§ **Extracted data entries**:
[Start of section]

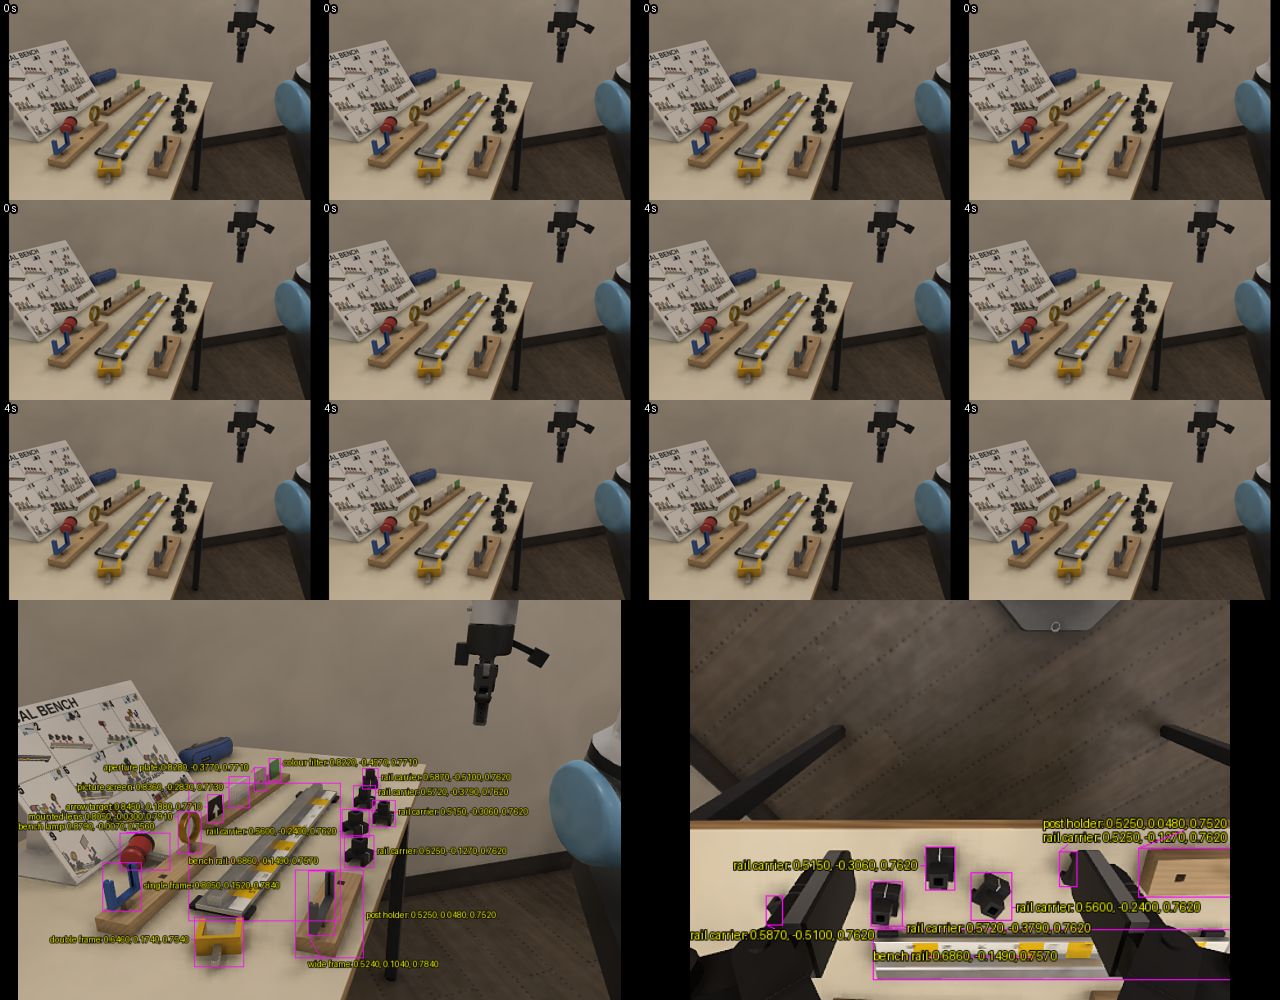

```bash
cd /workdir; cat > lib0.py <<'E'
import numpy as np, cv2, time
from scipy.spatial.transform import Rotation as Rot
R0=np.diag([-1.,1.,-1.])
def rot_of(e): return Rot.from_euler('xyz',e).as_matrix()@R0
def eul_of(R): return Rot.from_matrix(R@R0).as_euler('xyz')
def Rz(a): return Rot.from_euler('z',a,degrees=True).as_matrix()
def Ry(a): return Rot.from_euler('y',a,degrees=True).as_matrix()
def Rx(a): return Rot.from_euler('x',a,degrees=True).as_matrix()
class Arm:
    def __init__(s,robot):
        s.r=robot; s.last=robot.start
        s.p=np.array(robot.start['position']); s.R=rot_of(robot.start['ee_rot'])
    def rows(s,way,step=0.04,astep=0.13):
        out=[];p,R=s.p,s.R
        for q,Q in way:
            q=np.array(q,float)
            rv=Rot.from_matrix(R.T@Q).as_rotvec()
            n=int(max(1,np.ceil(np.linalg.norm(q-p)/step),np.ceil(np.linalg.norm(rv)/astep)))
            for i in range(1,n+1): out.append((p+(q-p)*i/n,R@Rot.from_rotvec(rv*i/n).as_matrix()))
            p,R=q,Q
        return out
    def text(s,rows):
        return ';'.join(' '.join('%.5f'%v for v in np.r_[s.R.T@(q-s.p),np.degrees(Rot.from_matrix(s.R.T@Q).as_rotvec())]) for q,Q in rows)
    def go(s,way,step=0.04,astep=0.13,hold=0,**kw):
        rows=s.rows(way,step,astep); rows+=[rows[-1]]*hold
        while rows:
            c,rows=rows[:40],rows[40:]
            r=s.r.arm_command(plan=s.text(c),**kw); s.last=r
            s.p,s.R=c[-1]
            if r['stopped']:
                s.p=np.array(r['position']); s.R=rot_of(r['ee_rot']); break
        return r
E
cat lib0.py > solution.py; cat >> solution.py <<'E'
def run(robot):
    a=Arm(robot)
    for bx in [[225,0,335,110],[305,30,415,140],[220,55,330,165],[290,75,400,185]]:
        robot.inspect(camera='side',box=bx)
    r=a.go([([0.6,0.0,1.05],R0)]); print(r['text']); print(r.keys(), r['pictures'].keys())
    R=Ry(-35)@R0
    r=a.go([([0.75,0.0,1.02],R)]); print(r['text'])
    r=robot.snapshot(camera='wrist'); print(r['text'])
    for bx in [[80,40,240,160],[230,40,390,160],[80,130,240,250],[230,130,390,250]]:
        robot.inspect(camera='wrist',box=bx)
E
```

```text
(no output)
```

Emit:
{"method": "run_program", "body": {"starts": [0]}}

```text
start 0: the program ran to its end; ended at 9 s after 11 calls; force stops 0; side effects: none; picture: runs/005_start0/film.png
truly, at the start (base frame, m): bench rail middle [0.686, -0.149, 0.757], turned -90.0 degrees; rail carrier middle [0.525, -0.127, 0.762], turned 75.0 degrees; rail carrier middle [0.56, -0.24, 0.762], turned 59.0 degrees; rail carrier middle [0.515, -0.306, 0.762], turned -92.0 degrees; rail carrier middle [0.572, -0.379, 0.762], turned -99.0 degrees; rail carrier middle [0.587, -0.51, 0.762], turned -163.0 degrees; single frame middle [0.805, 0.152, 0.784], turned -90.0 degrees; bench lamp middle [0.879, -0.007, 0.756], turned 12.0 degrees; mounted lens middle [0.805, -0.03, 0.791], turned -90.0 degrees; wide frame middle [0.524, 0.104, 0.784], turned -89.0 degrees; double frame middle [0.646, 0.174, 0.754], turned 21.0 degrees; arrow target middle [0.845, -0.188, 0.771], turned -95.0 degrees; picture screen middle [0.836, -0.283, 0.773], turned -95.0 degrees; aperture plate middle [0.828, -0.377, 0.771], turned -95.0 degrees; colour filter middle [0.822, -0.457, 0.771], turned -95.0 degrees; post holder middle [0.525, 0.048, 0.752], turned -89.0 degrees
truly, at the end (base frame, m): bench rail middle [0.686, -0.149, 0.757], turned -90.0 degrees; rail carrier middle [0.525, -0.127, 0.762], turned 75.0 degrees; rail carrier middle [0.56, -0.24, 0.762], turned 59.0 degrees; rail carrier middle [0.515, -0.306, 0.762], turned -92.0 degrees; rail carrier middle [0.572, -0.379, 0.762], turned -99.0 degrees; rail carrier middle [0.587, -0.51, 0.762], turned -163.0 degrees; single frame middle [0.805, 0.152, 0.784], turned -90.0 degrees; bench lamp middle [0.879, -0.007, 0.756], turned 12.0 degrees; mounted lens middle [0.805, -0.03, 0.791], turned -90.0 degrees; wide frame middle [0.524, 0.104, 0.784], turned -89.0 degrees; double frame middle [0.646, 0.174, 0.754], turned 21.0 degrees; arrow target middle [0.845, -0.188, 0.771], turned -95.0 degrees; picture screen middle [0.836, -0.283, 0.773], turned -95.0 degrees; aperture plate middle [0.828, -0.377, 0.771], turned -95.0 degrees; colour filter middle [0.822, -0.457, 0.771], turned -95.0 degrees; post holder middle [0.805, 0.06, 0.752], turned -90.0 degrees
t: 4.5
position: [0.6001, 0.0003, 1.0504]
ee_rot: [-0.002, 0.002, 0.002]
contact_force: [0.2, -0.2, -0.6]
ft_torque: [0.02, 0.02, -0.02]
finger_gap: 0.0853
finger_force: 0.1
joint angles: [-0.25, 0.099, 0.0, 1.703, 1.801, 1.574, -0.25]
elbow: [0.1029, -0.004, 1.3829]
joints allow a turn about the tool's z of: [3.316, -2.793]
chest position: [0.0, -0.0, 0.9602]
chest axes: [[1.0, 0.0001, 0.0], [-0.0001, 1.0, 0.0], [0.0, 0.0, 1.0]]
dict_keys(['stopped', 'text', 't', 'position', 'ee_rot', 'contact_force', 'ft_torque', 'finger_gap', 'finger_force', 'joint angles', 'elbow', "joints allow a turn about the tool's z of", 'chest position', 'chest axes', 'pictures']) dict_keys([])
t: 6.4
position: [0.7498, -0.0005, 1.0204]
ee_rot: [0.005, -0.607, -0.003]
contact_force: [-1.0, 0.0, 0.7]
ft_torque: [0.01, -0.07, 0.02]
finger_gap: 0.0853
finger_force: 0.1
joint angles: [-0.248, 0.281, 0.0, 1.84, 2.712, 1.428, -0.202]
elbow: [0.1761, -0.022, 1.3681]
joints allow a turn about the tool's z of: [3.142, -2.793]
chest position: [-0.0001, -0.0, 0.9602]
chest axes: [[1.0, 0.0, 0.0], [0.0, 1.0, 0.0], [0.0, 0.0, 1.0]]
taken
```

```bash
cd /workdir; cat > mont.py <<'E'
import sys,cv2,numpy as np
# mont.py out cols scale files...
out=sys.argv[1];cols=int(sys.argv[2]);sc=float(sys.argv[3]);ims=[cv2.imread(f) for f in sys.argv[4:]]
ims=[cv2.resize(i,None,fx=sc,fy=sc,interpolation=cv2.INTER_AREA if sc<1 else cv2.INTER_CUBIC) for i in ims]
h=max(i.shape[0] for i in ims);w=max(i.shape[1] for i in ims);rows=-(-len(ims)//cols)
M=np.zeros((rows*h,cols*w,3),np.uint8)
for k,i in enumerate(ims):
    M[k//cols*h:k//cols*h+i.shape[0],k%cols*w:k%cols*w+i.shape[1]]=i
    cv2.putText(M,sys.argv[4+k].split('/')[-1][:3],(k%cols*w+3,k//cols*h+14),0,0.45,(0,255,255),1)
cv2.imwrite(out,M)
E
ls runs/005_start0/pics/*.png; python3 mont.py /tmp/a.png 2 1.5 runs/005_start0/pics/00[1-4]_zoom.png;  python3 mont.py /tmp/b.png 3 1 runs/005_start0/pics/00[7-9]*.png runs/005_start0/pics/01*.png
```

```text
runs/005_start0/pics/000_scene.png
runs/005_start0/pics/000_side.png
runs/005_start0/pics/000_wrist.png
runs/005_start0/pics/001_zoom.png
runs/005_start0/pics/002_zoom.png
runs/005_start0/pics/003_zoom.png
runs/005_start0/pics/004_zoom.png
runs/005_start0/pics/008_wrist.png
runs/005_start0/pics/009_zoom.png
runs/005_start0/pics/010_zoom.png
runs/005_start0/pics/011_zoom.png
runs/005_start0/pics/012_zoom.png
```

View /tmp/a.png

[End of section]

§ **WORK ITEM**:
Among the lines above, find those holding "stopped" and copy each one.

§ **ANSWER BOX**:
            if r['stopped']:
dict_keys(['stopped', 'text', 't', 'position', 'ee_rot', 'contact_force', 'ft_torque', 'finger_gap', 'finger_force', 'joint angles', 'elbow', "joints allow a turn about the tool's z of", 'chest position', 'chest axes', 'pictures']) dict_keys([])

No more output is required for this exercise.